Salomão aproveitou a discussão e propôs uma tese jurídica no sentido de que a exacerbação do uso de aplicativos de mensagens instantâneas para realizar disparos em massa durante as eleições, promovendo desinformação, diretamente por candidato ou em seu benefício e em prejuízo de adversários políticos, pode configurar abuso do poder econômico e uso indevido dos meios de comunicação social, a depender da gravidade da conduta, que será examinada em cada caso concreto.

Salomão sugeriu que a análise do caso concreto seja aferida com base nos seguintes parâmetros: “Teor das mensagens e se constituem propaganda negativa ou informações efetivamente inverídicas. Segundo: se o conteúdo repercutiu no eleitorado. Terceiro: o alcance do ilícito em termos de mensagens veiculadas. Quarto: o grau de participação dos candidatos nos fatos. E quinto: se a campanha foi financiada por empresas com essa finalidade”.
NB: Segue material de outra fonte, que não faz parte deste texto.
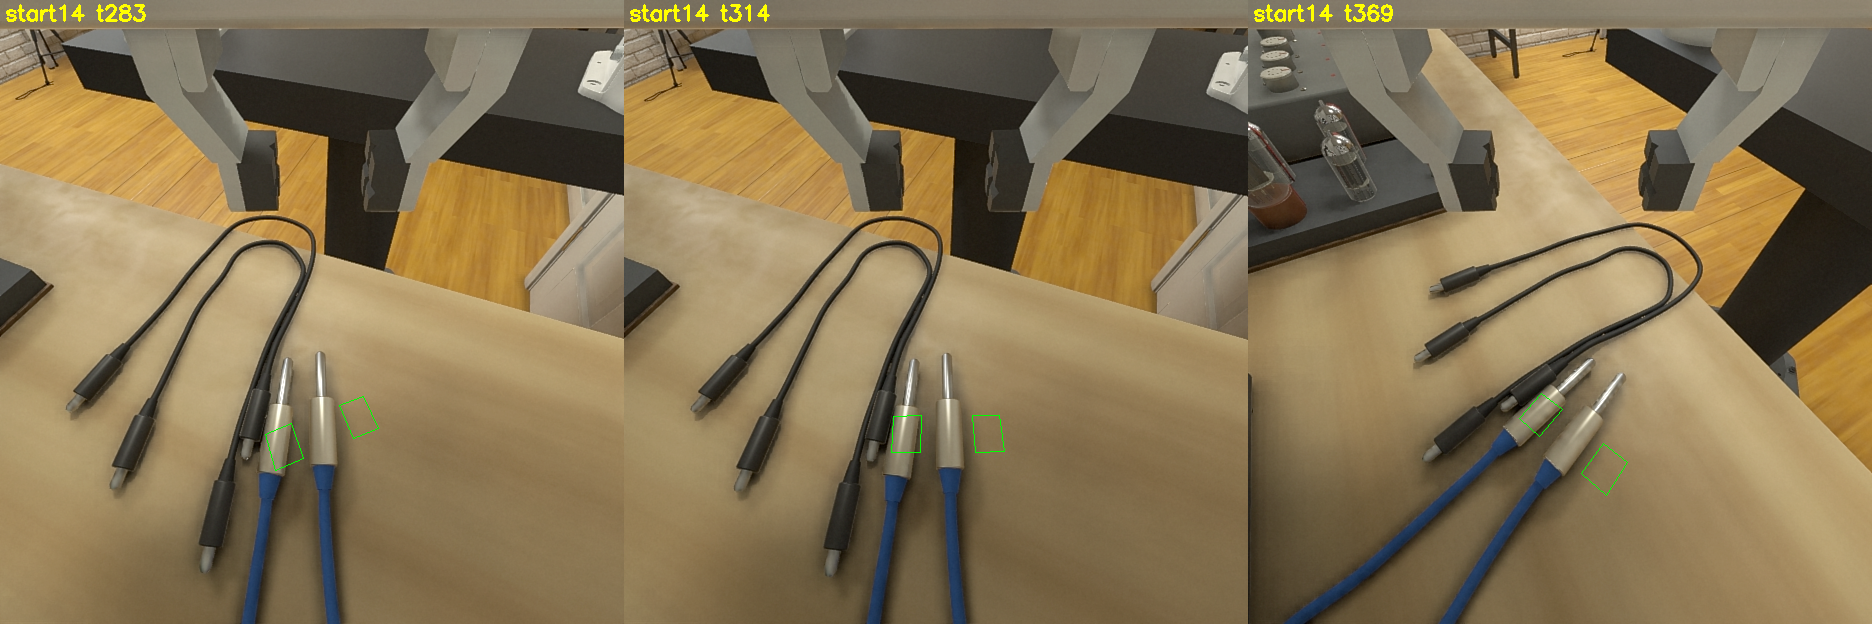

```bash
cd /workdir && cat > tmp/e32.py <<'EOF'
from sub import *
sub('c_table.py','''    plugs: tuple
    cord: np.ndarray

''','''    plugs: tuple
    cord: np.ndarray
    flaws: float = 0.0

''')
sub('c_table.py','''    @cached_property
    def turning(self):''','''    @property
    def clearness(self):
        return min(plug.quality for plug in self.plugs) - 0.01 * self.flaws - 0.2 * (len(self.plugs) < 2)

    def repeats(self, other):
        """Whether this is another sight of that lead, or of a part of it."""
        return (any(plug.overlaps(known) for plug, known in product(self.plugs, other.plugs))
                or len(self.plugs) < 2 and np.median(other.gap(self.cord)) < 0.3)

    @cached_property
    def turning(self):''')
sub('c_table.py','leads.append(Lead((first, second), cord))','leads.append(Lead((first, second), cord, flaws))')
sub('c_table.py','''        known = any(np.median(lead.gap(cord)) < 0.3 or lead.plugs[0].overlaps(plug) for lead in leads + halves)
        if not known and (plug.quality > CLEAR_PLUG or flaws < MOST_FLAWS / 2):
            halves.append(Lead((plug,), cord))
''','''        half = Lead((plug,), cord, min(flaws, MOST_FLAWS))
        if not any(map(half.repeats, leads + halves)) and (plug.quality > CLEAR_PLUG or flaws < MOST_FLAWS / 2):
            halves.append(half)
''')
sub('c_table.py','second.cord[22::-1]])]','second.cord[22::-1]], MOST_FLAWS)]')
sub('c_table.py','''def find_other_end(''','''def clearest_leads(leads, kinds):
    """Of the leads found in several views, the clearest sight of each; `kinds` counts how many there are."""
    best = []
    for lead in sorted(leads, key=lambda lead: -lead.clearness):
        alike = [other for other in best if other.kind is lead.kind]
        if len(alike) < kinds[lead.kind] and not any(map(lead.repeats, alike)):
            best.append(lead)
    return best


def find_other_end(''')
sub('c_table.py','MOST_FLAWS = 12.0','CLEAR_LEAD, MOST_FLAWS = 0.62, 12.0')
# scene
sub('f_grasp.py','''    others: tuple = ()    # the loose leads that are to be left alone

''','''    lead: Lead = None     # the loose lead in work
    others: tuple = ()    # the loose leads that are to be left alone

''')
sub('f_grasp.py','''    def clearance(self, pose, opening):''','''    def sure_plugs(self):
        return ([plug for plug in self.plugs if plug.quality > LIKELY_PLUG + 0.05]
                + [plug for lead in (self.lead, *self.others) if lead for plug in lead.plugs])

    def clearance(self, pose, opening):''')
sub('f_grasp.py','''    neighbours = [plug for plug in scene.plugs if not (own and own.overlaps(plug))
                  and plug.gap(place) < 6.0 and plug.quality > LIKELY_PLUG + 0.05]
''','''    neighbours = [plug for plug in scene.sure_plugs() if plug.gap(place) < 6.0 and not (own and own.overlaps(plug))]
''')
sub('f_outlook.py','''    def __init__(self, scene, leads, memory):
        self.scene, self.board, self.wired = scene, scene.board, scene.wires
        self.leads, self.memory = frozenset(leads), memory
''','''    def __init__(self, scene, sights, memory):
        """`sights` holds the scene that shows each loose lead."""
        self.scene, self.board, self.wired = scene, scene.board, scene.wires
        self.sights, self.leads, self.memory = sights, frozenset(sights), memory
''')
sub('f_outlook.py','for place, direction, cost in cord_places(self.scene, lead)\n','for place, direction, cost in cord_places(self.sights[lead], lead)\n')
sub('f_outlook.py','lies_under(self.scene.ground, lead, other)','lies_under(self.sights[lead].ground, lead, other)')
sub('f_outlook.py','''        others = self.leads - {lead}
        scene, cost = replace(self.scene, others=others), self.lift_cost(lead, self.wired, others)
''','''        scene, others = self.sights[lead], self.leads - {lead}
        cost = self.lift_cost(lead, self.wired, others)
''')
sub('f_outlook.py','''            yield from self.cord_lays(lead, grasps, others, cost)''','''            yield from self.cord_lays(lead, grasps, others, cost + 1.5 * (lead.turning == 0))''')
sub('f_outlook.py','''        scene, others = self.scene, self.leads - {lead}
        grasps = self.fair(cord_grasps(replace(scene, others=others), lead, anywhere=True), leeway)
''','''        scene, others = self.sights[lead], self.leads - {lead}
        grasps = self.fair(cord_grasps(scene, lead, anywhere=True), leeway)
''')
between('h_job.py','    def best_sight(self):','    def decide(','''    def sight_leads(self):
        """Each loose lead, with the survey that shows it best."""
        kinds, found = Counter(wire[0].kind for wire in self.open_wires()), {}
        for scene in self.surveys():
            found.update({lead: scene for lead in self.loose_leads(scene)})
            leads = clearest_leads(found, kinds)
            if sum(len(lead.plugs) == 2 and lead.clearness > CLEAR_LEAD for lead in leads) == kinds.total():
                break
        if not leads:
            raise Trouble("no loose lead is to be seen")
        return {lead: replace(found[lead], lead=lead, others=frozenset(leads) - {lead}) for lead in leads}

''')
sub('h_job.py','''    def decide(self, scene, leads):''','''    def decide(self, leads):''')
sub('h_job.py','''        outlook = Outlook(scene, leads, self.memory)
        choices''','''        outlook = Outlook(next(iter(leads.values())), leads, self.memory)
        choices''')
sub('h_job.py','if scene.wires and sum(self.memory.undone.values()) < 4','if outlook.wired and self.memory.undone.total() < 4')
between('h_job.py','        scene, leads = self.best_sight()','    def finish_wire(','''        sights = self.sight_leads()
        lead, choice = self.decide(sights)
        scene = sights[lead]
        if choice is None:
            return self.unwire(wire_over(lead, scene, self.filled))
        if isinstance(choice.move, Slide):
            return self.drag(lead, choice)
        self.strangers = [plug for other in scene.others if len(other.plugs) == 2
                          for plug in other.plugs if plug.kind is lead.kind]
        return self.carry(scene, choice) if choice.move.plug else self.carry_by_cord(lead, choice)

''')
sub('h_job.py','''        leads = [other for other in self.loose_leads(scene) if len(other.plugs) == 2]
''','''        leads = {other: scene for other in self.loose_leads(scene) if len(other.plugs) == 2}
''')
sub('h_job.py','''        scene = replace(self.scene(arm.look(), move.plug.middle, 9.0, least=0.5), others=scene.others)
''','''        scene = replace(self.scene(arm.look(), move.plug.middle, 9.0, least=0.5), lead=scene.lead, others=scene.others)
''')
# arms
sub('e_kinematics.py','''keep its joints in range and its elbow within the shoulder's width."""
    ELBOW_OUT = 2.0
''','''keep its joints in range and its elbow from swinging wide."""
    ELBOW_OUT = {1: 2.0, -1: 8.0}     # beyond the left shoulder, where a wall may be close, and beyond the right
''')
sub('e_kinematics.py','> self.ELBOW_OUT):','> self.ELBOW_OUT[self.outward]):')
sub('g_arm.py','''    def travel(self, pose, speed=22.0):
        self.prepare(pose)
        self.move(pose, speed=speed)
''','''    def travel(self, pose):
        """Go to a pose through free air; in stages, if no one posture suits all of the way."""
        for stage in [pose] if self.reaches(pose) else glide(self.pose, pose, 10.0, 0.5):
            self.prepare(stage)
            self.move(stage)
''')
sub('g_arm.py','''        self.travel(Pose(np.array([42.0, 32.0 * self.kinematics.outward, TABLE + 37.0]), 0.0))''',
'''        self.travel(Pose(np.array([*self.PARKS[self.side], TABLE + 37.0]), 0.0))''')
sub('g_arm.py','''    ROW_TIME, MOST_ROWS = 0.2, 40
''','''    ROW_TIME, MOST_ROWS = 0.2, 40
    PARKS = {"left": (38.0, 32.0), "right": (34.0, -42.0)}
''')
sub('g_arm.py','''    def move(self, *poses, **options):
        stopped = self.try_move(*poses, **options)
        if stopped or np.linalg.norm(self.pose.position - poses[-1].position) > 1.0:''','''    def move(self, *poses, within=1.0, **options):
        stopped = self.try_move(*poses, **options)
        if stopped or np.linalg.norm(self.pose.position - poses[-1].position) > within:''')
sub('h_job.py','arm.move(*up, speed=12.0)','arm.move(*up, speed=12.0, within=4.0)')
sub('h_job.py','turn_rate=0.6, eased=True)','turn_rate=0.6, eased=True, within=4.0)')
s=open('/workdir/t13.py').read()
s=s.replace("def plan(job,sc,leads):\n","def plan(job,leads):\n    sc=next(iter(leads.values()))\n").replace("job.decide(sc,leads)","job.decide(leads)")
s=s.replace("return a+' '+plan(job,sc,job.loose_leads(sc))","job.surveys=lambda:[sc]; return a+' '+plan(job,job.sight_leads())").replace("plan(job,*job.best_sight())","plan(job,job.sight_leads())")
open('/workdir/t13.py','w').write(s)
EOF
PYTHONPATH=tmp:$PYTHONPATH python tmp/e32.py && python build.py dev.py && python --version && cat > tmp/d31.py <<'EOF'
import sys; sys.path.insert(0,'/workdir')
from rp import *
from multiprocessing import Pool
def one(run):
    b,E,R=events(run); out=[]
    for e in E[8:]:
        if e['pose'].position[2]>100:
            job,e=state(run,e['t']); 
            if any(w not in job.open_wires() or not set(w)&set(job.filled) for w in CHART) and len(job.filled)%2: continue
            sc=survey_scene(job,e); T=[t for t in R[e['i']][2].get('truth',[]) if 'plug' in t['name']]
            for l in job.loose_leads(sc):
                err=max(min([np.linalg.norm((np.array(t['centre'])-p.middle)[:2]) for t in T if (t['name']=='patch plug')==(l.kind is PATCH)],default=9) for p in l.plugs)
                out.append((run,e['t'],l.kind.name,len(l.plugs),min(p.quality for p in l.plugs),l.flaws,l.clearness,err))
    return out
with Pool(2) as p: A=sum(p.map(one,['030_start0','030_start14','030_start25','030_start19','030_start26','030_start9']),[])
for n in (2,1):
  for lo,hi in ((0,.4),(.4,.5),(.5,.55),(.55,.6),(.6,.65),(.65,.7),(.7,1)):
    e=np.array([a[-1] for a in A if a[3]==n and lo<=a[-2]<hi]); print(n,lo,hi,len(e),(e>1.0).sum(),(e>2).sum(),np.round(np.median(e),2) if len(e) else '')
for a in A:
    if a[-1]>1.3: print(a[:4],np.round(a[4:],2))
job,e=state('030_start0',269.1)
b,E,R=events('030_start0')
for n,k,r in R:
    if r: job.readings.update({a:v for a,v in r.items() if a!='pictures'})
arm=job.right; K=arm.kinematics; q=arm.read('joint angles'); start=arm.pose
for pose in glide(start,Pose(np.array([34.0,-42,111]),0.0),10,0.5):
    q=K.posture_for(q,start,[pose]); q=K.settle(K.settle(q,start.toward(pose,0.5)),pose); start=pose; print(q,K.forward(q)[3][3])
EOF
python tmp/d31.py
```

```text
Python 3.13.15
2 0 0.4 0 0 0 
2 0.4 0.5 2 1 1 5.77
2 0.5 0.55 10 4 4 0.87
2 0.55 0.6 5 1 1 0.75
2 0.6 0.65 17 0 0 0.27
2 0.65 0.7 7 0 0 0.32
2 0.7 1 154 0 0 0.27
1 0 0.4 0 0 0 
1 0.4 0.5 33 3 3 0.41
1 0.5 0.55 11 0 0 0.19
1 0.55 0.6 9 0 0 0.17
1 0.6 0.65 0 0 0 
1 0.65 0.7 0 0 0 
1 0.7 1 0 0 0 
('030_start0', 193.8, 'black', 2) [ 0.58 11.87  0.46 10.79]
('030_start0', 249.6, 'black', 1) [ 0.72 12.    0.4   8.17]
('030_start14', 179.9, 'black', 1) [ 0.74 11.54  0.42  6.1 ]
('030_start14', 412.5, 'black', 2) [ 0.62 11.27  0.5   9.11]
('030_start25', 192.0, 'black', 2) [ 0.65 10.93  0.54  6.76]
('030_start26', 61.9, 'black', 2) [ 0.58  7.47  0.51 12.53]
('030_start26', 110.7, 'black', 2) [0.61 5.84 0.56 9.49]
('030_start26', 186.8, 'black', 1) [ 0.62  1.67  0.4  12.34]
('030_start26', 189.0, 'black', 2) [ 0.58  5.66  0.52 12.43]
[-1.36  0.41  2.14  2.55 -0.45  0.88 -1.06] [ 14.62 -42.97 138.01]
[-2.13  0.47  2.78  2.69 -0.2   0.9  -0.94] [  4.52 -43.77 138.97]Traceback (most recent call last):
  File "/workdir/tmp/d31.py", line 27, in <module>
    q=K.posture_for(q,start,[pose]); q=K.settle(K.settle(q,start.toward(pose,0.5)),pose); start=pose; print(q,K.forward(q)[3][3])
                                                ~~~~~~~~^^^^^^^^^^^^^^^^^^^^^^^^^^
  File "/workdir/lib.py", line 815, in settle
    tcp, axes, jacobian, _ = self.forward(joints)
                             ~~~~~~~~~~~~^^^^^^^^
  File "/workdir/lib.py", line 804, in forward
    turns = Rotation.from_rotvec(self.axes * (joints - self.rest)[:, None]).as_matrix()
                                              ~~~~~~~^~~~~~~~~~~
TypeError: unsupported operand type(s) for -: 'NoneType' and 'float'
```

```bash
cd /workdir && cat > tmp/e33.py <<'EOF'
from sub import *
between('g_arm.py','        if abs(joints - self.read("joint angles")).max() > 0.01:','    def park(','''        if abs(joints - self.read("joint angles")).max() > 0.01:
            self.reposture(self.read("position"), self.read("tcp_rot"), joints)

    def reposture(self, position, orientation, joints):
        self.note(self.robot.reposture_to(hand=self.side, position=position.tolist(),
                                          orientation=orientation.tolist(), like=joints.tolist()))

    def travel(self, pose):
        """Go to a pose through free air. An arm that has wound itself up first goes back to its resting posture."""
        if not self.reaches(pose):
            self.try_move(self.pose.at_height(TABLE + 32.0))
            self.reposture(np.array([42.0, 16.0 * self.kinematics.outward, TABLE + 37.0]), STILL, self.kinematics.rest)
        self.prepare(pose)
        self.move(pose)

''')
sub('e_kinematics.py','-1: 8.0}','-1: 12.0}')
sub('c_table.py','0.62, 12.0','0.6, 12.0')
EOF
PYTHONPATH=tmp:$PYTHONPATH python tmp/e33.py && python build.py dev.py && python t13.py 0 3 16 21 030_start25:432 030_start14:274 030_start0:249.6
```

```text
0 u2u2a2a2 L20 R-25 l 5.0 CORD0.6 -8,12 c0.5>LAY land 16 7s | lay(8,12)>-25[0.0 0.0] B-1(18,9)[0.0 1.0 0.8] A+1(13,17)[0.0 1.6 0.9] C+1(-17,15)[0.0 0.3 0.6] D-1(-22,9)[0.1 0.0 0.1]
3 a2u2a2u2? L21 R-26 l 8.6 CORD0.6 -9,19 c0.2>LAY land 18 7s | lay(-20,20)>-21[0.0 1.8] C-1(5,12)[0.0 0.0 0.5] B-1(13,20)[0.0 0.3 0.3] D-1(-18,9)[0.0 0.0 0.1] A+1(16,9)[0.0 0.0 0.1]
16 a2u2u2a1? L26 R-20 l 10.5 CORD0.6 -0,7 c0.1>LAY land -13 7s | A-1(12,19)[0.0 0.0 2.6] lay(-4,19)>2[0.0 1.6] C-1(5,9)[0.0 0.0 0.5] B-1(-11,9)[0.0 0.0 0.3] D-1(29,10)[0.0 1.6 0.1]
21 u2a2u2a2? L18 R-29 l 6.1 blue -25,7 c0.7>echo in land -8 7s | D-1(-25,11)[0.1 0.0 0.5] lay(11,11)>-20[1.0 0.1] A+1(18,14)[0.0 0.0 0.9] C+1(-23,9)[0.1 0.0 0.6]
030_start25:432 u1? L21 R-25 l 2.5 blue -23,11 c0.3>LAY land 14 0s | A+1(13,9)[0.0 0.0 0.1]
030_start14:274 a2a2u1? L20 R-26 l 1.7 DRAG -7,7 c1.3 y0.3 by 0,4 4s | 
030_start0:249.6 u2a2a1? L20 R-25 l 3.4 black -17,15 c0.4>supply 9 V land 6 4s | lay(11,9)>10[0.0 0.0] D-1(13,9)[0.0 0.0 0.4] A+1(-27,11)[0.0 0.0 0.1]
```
O ministro Mauro Campbell acompanhou Salomão na integralidade do voto. Já o ministro Sérgio Banhos acompanhou o relator com ponderações. Enquanto Salomão reconheceu a existência de disparos em massa, mas votou por não haver elementos para conhecer a gravidade do fato, Banhos entendeu que não há prova sequer dos disparos.

A ação

As duas ações (AIJEs 0601771-28 e 0601968-80) tratam do disparo em massa de mensagens durante as eleições e são as que mais preocupam o futuro eleitoral de Jair Bolsonaro, uma vez que podem levar à inelegibilidade por oito anos. Como elas são de 2018, elas podem afetar as eleições de 2022.

As ações contra a chapa de Bolsonaro foram ajuizadas pela coligação “O Povo Feliz de Novo” (PT/PCdoB/PROS). A primeira delas também abrange o empresário Luciano Hang e as empresas Quick Mobile Desenvolvimento e Serviços Ltda., Yacows Desenvolvimento de Software Ltda., Croc Services Soluções de Informática Ltda., SMSMarket Soluções Inteligentes Ltda. e WhatsApp (Facebook Serviços Online do Brasil Ltda.), sob a acusação de cometimento de supostas irregularidades na contratação de serviço de disparos em massa.

A segunda ação contra Bolsonaro e Mourão também mira os sócios da empresa Yacows, Flávia Alves, Lindolfo Antônio Alves Neto, o representante da empresa AM4 e Marcos Aurélio Carvalho. A coligação liderada pelo PT sustenta que houve uso fraudulento de nome e CPF de idosos para registrar chips de celular junto às empresas de telefonia e garantir o disparo de lotes de mensagens em benefícios de políticos.

O relator das ações é o corregedor-geral da Justiça Eleitoral, ministro Luis Felipe Salomão. Ele concluiu a instrução dos processos no último dia 16 de outubro e os liberou para a pauta, responsabilidade do presidente do TSE, Luís Roberto Barroso.

O Ministério Público Eleitoral deu parecer contrário às ações que pedem a cassação da chapa Bolsonaro-Mourão de 2018. O parecer é assinado pelo vice-procurador-geral-eleitoral Paulo Gonet Branco e aponta que não houve comprovação da contratação de empresas para que disparassem mensagens em massa para beneficiar a campanha de Bolsonaro à Presidência, a despeito inclusive do compartilhamento de provas com o Supremo Tribunal Federal (STF). E que também não há elementos que comprovem o desequilíbrio nas eleições em razão do envio de mensagens pelo WhatsApp.